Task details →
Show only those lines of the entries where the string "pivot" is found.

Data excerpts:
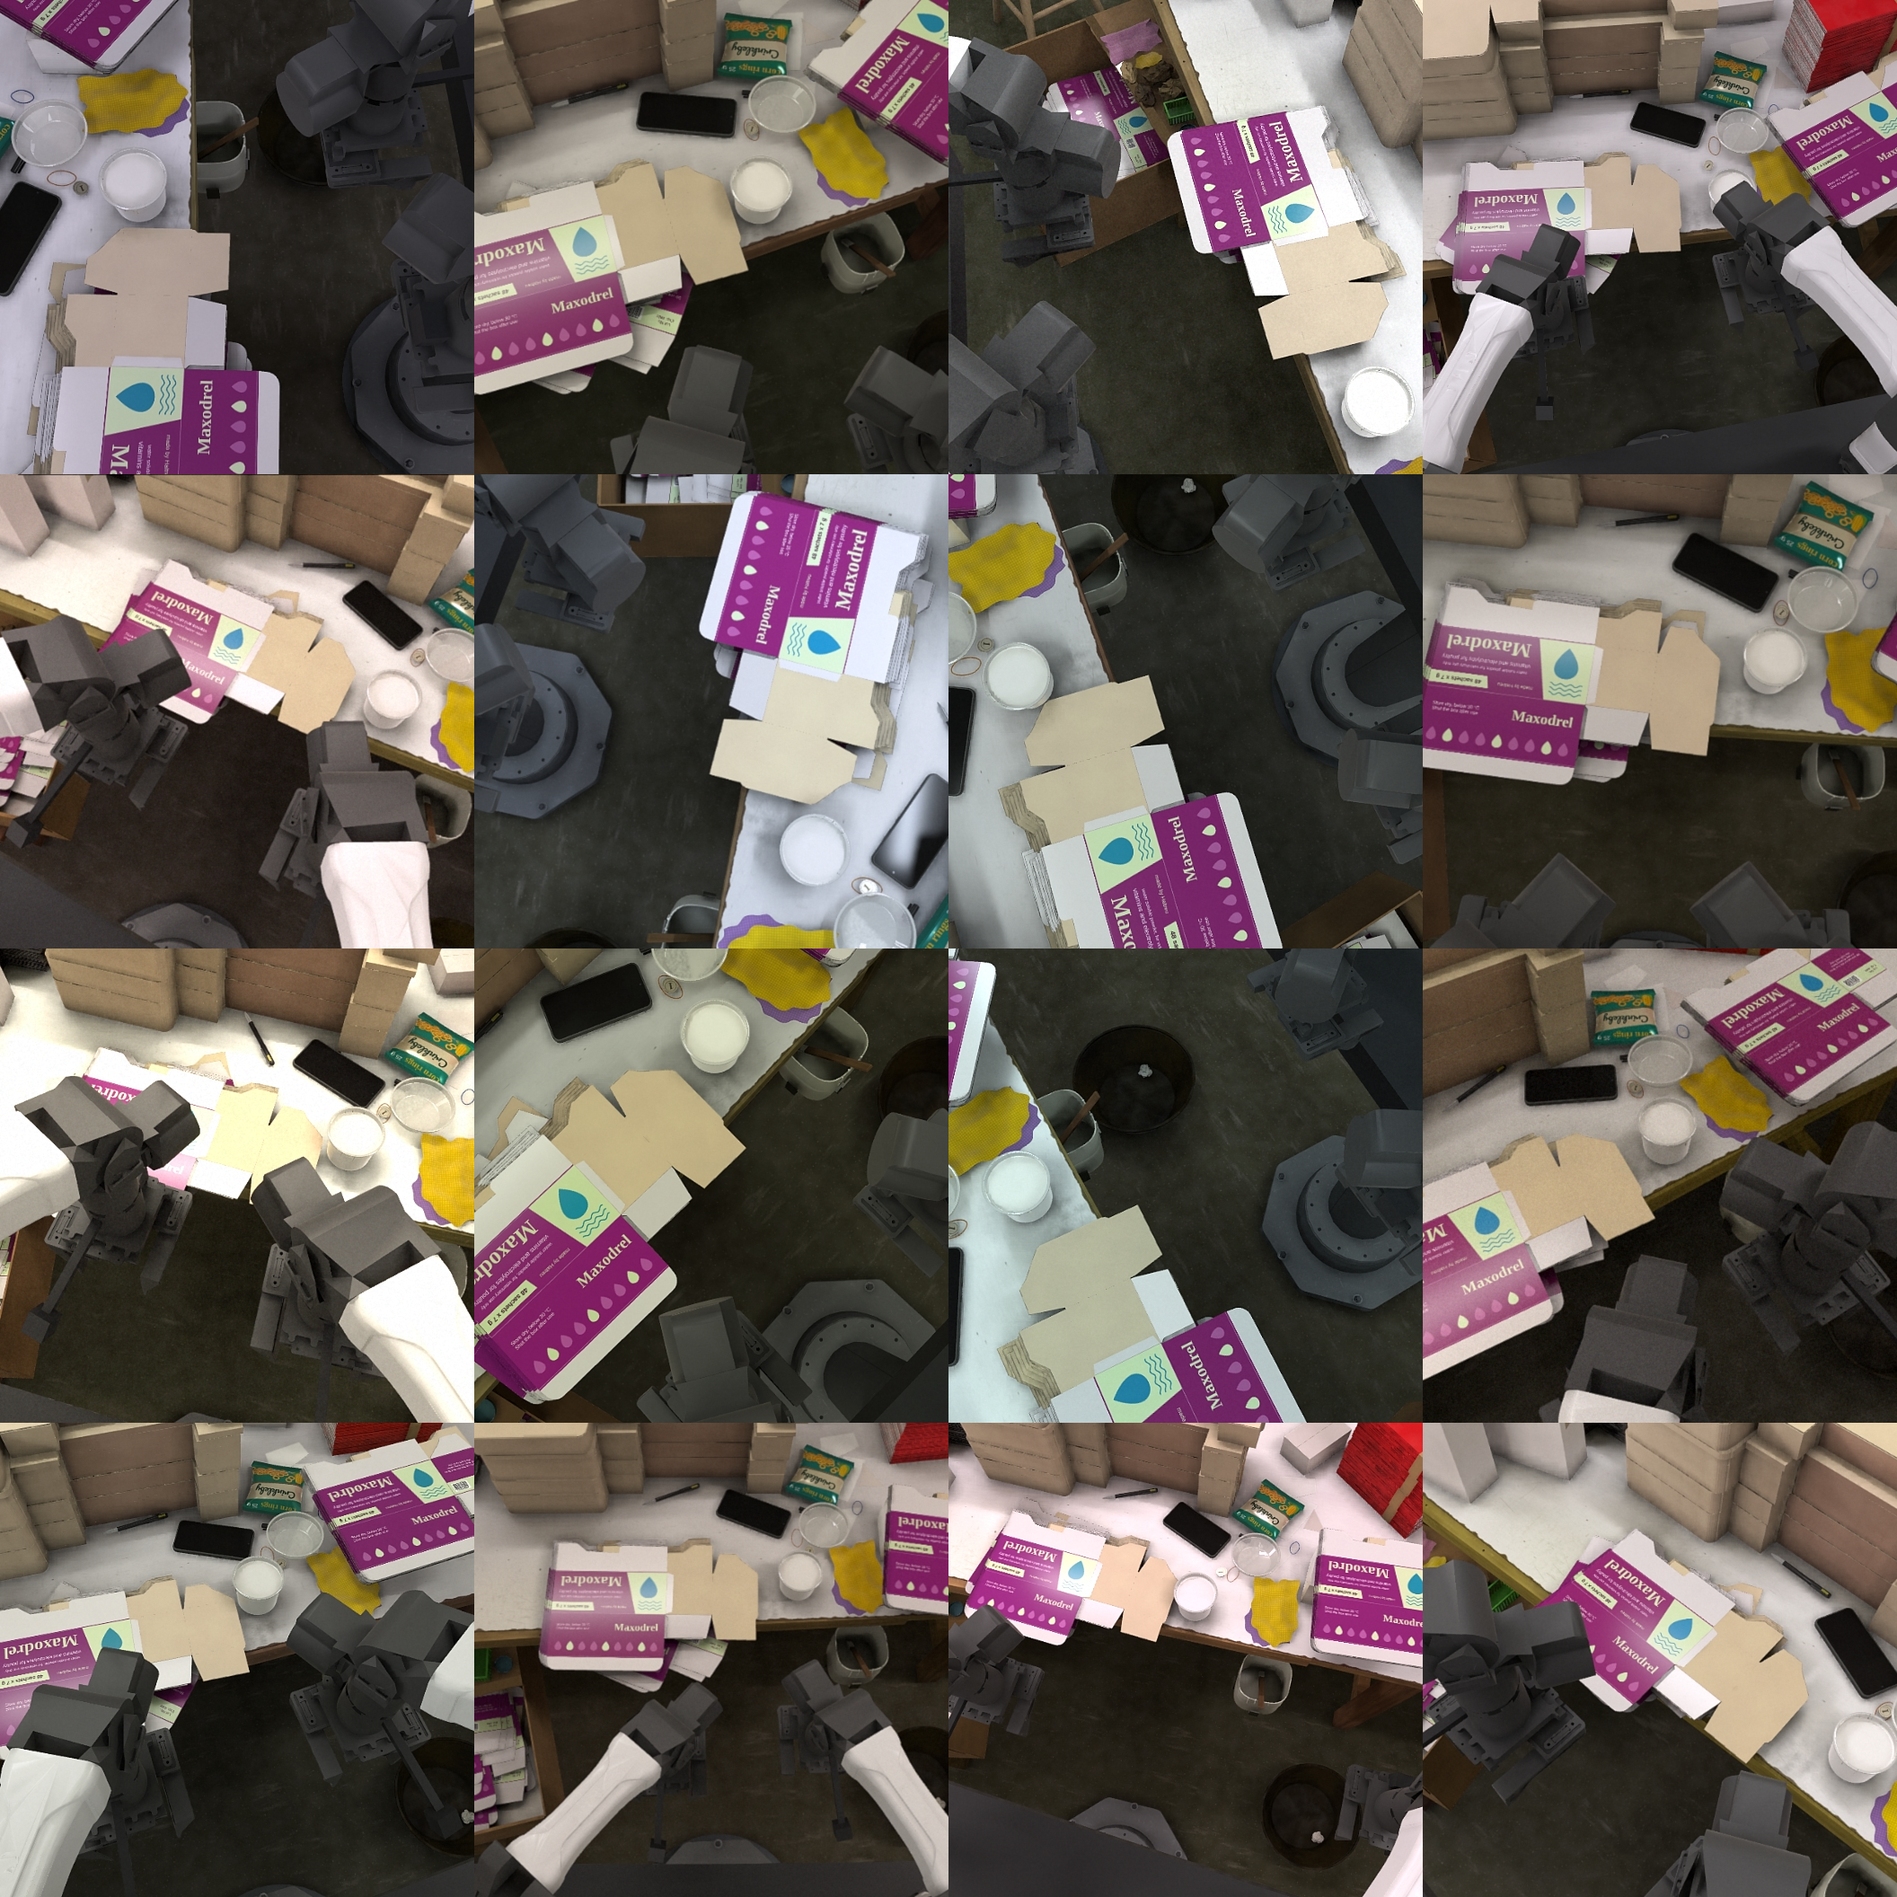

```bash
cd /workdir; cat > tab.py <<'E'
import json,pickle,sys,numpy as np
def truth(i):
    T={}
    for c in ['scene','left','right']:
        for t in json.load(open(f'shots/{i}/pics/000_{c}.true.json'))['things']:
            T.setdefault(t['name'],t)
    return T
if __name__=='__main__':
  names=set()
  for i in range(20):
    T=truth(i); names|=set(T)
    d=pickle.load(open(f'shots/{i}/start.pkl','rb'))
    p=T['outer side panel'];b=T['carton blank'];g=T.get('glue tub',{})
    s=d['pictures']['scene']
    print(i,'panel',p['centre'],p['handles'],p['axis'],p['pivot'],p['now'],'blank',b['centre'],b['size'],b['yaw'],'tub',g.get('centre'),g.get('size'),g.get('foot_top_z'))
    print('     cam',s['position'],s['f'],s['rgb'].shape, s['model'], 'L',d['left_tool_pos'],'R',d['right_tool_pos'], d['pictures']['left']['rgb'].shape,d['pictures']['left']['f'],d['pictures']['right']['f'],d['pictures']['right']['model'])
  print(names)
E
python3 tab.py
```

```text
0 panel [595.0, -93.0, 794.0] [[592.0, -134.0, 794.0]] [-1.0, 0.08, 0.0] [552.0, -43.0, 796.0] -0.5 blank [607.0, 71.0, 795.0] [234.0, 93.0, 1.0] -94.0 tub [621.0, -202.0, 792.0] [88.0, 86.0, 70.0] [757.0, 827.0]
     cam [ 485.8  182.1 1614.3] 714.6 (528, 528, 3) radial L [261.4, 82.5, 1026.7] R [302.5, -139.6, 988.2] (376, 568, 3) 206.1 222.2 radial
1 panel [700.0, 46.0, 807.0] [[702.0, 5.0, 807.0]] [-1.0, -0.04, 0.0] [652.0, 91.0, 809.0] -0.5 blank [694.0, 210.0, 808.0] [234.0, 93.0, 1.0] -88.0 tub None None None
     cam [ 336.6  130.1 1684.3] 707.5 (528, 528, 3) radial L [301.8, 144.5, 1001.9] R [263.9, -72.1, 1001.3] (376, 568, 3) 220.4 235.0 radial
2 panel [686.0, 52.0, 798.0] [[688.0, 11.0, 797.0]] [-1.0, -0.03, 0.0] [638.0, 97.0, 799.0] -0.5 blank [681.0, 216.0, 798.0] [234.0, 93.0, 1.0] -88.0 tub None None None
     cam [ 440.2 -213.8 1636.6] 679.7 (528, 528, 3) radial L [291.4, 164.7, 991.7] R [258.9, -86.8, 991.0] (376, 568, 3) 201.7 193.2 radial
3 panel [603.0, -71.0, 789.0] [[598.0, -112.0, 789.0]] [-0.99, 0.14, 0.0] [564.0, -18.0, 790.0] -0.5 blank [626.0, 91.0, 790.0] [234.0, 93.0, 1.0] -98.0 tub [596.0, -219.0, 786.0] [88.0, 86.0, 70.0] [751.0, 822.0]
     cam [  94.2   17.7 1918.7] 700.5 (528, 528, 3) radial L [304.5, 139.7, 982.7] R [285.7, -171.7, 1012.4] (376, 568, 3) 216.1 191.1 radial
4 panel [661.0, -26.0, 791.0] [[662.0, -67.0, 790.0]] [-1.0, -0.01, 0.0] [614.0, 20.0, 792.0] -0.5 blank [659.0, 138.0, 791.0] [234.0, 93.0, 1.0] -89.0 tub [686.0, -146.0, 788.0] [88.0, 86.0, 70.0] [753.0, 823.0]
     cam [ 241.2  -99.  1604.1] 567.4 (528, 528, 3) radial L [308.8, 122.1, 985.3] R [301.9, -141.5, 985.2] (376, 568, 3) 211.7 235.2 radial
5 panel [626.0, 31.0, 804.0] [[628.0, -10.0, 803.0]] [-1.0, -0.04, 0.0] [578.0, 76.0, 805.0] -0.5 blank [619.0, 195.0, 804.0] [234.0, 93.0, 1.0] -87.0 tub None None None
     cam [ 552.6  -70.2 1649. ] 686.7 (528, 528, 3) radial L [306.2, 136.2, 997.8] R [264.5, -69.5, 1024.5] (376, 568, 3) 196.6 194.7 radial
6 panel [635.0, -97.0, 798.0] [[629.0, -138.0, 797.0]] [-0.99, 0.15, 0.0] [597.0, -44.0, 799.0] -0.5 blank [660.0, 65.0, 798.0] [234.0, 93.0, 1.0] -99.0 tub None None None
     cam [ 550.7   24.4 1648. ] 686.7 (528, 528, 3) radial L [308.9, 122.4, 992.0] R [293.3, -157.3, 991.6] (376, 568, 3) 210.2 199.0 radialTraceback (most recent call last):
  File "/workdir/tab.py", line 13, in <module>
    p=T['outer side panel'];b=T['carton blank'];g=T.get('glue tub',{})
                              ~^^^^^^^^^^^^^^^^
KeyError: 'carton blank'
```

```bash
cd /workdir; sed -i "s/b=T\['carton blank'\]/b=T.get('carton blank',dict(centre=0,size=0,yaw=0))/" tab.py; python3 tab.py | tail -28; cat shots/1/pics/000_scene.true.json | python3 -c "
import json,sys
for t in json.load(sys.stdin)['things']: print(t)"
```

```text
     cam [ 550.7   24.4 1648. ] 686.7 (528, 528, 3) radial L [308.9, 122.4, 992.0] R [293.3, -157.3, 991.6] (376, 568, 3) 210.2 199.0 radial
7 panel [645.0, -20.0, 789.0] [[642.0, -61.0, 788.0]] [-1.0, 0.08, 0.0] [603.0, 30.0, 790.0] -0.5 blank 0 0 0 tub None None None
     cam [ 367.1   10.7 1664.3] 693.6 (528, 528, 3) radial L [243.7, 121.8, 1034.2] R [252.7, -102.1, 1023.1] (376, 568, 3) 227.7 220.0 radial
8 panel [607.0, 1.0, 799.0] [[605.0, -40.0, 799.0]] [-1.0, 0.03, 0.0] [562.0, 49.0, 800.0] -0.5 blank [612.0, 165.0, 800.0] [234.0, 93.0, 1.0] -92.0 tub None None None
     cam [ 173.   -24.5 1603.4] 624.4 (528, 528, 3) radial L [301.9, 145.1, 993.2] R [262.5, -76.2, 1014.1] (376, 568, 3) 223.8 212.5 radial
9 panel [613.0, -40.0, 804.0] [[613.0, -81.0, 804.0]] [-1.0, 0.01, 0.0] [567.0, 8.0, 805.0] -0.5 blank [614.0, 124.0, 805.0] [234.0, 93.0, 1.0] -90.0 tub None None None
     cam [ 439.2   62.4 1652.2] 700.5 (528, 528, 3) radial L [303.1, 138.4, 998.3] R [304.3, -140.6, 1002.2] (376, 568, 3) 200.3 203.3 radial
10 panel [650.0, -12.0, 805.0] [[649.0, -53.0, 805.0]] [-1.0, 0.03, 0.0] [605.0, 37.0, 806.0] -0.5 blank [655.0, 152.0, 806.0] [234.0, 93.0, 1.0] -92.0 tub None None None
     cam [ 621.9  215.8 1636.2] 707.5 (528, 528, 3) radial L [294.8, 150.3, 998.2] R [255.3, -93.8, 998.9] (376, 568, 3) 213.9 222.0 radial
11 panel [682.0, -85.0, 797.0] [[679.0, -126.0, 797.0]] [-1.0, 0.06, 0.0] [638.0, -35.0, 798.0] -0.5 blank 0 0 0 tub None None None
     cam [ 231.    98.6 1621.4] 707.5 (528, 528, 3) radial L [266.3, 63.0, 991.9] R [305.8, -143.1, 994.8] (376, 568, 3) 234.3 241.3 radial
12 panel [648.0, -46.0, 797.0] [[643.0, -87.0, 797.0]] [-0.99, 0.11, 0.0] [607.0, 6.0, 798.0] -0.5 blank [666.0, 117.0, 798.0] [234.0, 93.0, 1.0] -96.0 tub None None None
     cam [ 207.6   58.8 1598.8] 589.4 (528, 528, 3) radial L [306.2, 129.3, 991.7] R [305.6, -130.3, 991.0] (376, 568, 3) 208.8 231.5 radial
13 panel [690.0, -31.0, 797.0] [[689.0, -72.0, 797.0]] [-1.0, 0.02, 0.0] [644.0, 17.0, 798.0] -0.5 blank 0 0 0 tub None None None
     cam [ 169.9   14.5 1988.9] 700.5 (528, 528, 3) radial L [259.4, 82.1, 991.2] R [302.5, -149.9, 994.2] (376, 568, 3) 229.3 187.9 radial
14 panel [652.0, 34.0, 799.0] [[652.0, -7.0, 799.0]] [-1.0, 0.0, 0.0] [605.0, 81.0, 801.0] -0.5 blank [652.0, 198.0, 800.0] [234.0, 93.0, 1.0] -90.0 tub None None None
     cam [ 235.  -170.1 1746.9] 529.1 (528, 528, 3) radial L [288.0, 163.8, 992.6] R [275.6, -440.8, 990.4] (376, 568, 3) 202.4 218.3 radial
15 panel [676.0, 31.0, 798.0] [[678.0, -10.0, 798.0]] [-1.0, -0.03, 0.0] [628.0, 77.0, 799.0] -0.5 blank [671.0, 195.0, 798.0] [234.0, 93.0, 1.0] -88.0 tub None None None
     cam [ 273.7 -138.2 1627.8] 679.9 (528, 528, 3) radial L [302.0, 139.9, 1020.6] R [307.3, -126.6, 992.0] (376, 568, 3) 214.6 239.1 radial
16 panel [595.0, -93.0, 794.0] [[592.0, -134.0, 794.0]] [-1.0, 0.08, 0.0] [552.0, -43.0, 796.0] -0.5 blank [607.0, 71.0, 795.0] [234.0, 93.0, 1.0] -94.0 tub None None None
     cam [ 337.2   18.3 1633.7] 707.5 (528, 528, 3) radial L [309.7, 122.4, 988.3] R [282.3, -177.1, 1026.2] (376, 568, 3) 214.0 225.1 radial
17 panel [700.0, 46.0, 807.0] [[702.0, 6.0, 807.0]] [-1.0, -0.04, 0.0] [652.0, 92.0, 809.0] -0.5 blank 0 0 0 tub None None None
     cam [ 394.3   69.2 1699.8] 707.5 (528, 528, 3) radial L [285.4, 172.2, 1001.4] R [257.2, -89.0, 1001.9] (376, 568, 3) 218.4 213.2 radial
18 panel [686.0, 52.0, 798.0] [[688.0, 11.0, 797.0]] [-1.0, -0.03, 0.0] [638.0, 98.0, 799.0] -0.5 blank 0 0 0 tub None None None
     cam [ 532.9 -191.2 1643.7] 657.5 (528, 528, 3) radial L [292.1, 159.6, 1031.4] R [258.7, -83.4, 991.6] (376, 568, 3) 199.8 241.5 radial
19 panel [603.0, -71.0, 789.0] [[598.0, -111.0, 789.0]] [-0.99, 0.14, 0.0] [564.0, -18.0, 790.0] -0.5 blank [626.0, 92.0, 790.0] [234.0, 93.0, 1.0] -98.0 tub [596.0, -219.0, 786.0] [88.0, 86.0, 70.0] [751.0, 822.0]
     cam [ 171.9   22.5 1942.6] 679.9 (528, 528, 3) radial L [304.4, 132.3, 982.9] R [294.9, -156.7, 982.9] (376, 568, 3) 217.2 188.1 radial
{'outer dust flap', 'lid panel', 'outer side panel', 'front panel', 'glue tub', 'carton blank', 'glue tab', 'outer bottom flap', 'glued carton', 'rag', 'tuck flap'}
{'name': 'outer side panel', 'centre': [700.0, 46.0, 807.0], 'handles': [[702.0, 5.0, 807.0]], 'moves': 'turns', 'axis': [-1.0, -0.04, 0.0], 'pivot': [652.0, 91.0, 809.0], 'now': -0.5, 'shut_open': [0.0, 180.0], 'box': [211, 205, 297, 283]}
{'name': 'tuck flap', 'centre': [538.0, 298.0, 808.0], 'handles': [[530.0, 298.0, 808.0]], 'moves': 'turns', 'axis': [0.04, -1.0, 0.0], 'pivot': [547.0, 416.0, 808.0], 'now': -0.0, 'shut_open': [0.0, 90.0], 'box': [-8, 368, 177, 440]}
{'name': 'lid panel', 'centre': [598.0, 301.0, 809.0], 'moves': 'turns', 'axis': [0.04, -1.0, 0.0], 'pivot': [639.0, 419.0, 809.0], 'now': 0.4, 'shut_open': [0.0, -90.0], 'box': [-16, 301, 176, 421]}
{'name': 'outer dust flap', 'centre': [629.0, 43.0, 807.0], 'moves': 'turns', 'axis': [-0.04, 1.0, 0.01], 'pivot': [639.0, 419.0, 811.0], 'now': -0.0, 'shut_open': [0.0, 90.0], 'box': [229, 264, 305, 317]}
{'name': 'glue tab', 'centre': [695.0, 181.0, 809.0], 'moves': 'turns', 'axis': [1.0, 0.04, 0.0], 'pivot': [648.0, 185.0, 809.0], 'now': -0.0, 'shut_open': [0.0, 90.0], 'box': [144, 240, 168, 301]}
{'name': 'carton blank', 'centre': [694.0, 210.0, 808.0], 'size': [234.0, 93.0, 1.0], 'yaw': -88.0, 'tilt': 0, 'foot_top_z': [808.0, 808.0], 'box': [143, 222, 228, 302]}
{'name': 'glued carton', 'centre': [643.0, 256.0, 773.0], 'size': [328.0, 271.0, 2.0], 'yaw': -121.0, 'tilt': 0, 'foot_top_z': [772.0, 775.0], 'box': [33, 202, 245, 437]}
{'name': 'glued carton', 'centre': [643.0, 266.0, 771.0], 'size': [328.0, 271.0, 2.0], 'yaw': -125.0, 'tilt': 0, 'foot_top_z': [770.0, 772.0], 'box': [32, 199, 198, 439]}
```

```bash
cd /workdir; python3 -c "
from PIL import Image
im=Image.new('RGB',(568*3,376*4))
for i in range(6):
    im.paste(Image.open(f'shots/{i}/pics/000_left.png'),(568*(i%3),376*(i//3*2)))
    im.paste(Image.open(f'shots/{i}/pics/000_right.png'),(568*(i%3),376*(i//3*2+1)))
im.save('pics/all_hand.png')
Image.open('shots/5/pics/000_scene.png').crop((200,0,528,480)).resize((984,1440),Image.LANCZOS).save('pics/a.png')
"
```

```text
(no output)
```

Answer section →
    print(i,'panel',p['centre'],p['handles'],p['axis'],p['pivot'],p['now'],'blank',b['centre'],b['size'],b['yaw'],'tub',g.get('centre'),g.get('size'),g.get('foot_top_z'))
{'name': 'outer side panel', 'centre': [700.0, 46.0, 807.0], 'handles': [[702.0, 5.0, 807.0]], 'moves': 'turns', 'axis': [-1.0, -0.04, 0.0], 'pivot': [652.0, 91.0, 809.0], 'now': -0.5, 'shut_open': [0.0, 180.0], 'box': [211, 205, 297, 283]}
{'name': 'tuck flap', 'centre': [538.0, 298.0, 808.0], 'handles': [[530.0, 298.0, 808.0]], 'moves': 'turns', 'axis': [0.04, -1.0, 0.0], 'pivot': [547.0, 416.0, 808.0], 'now': -0.0, 'shut_open': [0.0, 90.0], 'box': [-8, 368, 177, 440]}
{'name': 'lid panel', 'centre': [598.0, 301.0, 809.0], 'moves': 'turns', 'axis': [0.04, -1.0, 0.0], 'pivot': [639.0, 419.0, 809.0], 'now': 0.4, 'shut_open': [0.0, -90.0], 'box': [-16, 301, 176, 421]}
{'name': 'outer dust flap', 'centre': [629.0, 43.0, 807.0], 'moves': 'turns', 'axis': [-0.04, 1.0, 0.01], 'pivot': [639.0, 419.0, 811.0], 'now': -0.0, 'shut_open': [0.0, 90.0], 'box': [229, 264, 305, 317]}
{'name': 'glue tab', 'centre': [695.0, 181.0, 809.0], 'moves': 'turns', 'axis': [1.0, 0.04, 0.0], 'pivot': [648.0, 185.0, 809.0], 'now': -0.0, 'shut_open': [0.0, 90.0], 'box': [144, 240, 168, 301]}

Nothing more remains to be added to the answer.